Замени он свою полосатую куртку на обычный костюм, запросто мог бы принять участие в танцах – не слишком выбивался бы. Компания «больших» на вид весьма пестрая; бюргерский вечерний наряд хоть и попадается, но не преобладает среди молодых людей, он прорежен типами вроде песенного Мёллера, причем как в дамском, так и в мужском варианте. Профессору, который стоит у кресла жены и смотрит на гостей, не очень хорошо, лишь понаслышке известны социальные условия, в каких живет смена. Это гимназистки, студентки, рукодельницы; в мужской части – порой совершенно головокружительные, будто специально изобретенные временем существа. Бледный, вытянувшийся, как каланча, юноша с жемчужинами на рубашке, сын зубного врача, – не что иное, как биржевой спекулянт и, судя по тому, что слышал профессор, живет в этом качестве, как Аладдин со своей волшебной лампой. Держит автомобиль, дает для друзей приемы с шампанским и не упускает возможности раздавать им подарки – дорогостоящие сувениры из золота и перламутра. Он и сегодня принес юным хозяевам подарки: Берту – золотой карандаш, а Ингрид – серьги, поистине варварского размера кольца; правда, их, к счастью, не нужно всерьез продевать в мочки, они прикрепляются к уху зажимом. «Большие» со смехом показывают подарки родителям, и те, даваясь диву, покачивают головами, а Аладдин издали несколько раз кланяется.
Молодежь усердно танцует, если то, что она там исполняет с невозмутимой увлеченностью, можно назвать танцами. Будто согласно непроницаемому предписанию танцующие перемещаются по ковру в какую-то странную обнимку, в новомодной манере – выставленная вперед нижняя часть туловища, приподнятые плечи и несколько вихляющие бедра, – без устали, потому что так устать нельзя. Вздымающихся грудей, да хотя бы раскрасневшихся щек, – нет и в помине. Иногда в паре танцуют две девушки, а то и двое юношей; им это все равно.
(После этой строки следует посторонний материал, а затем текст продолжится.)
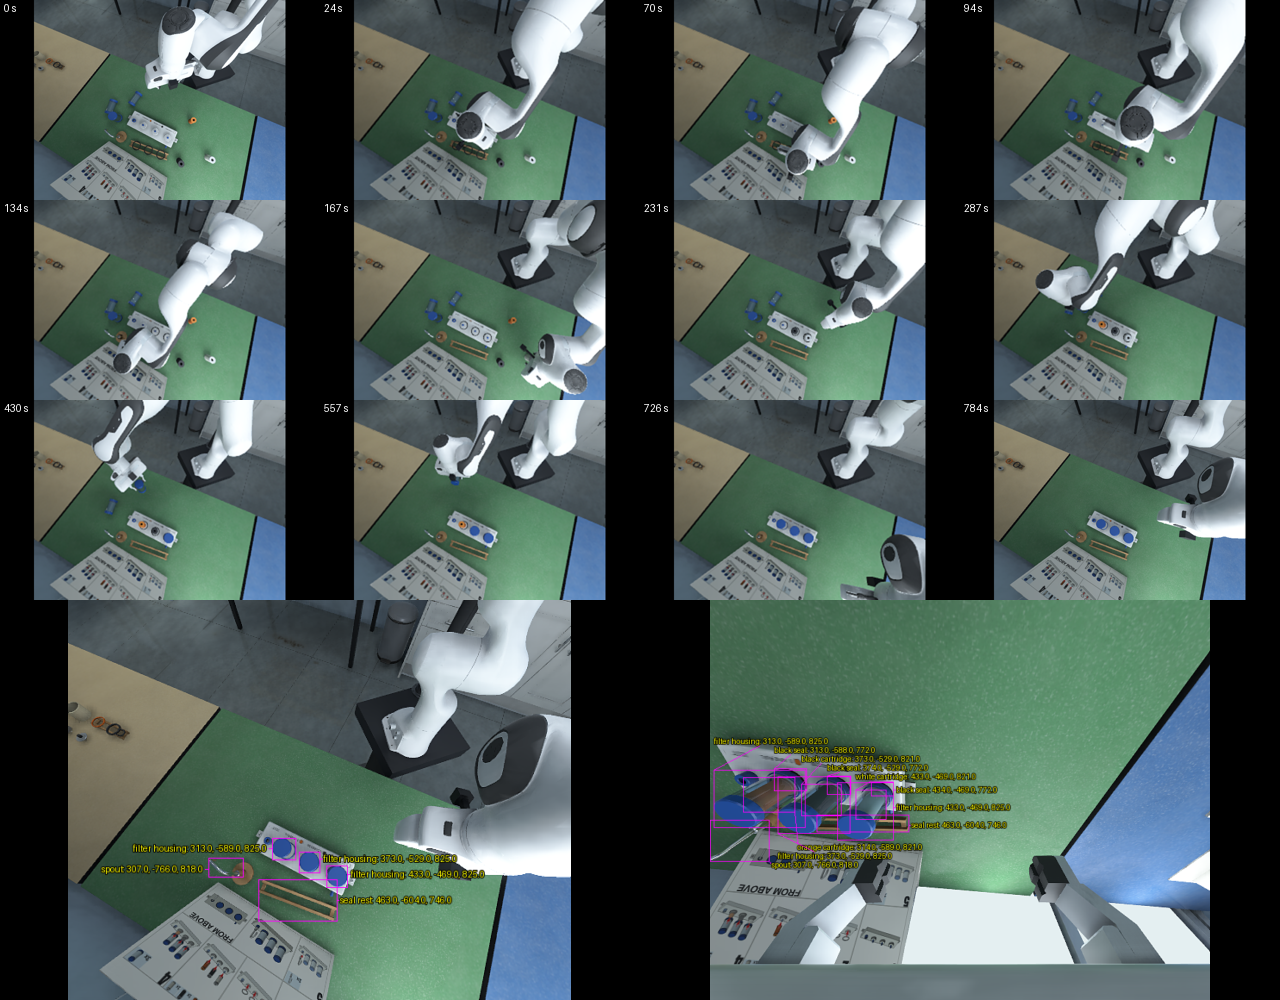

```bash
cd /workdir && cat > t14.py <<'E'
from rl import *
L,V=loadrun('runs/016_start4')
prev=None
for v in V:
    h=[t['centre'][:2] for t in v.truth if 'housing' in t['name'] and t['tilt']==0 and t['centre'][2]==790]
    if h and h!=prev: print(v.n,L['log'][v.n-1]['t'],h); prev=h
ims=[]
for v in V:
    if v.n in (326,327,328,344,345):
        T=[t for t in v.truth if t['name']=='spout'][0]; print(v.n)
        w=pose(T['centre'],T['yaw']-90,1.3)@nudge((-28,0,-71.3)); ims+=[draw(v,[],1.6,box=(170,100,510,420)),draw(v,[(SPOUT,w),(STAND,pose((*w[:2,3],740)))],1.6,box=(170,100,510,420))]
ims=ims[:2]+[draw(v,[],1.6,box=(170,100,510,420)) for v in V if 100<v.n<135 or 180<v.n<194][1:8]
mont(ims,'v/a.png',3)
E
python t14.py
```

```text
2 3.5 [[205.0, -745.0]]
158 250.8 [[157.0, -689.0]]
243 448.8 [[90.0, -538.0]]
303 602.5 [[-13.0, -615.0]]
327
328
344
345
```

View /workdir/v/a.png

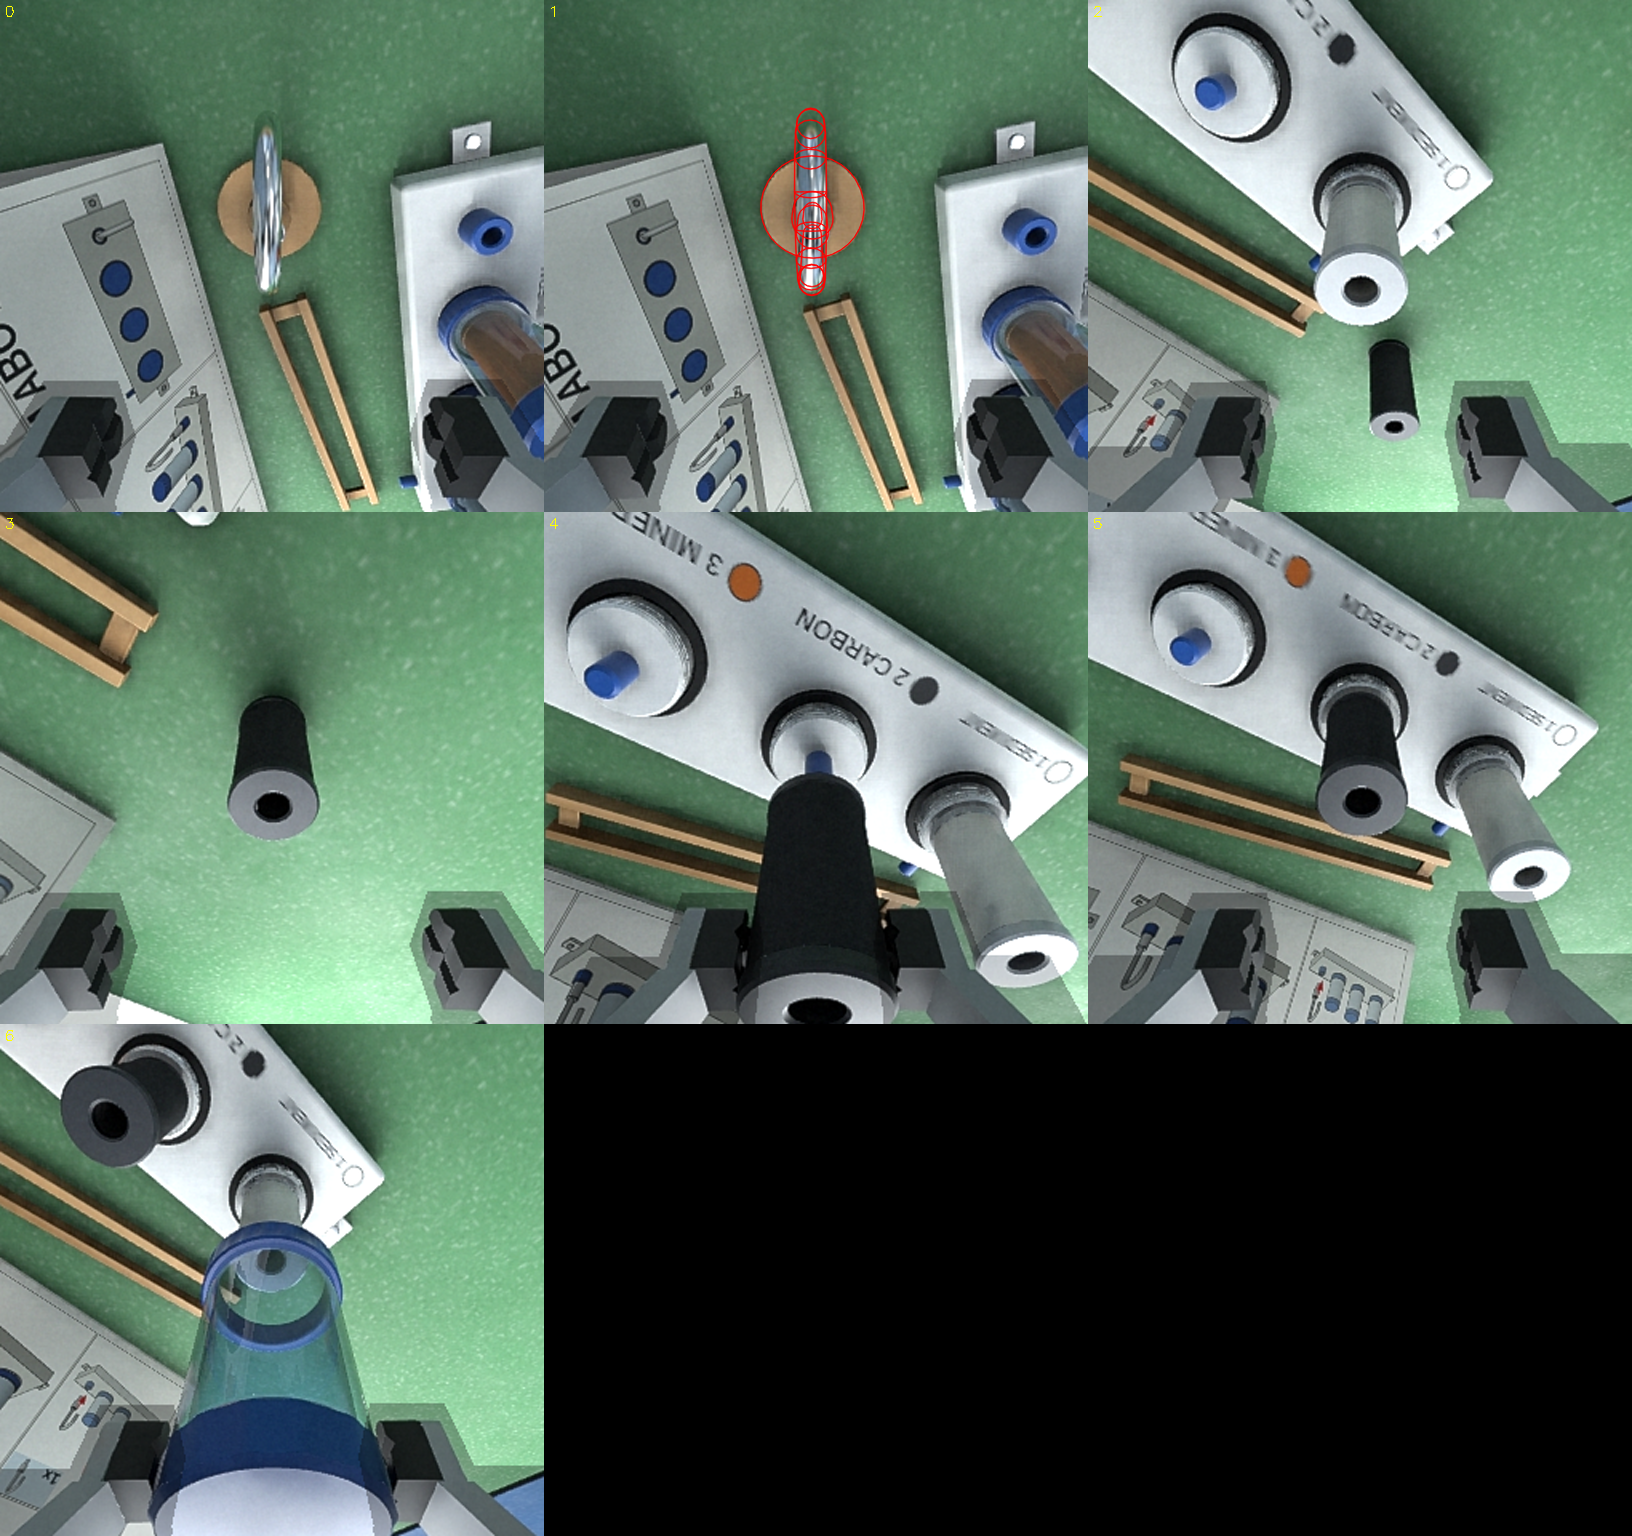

И так они ходят под экзотические звуки граммофона с крупной, мощной иглой, чтобы получалось громко, выдающего все эти их шимми, фокстроты и уанстепы, эти дубль-фоксы, африканские шимми, Java-dances и креольские польки – ароматизированная дикость чуждых ритмов, которая то млеет, то отбивает шаг, монотонные, расфуфыренные негритянские забавы с оркестровыми виньетками, ударными, бренчанием и прищелкиванием.
– Как называется эта пластинка? – после одной мелодии, которая совсем недурно млеет и отбивает шаг и кой-какими сочинительскими подробностями сравнительно ему симпатична, осведомляется Корнелиус у Ингрид – та как раз танцует у него под носом с бледным спекулянтом.
– «Утешься, прекрасное дитя», князь фон Паппенхайм, – отвечает она, приятно улыбаясь белыми зубами.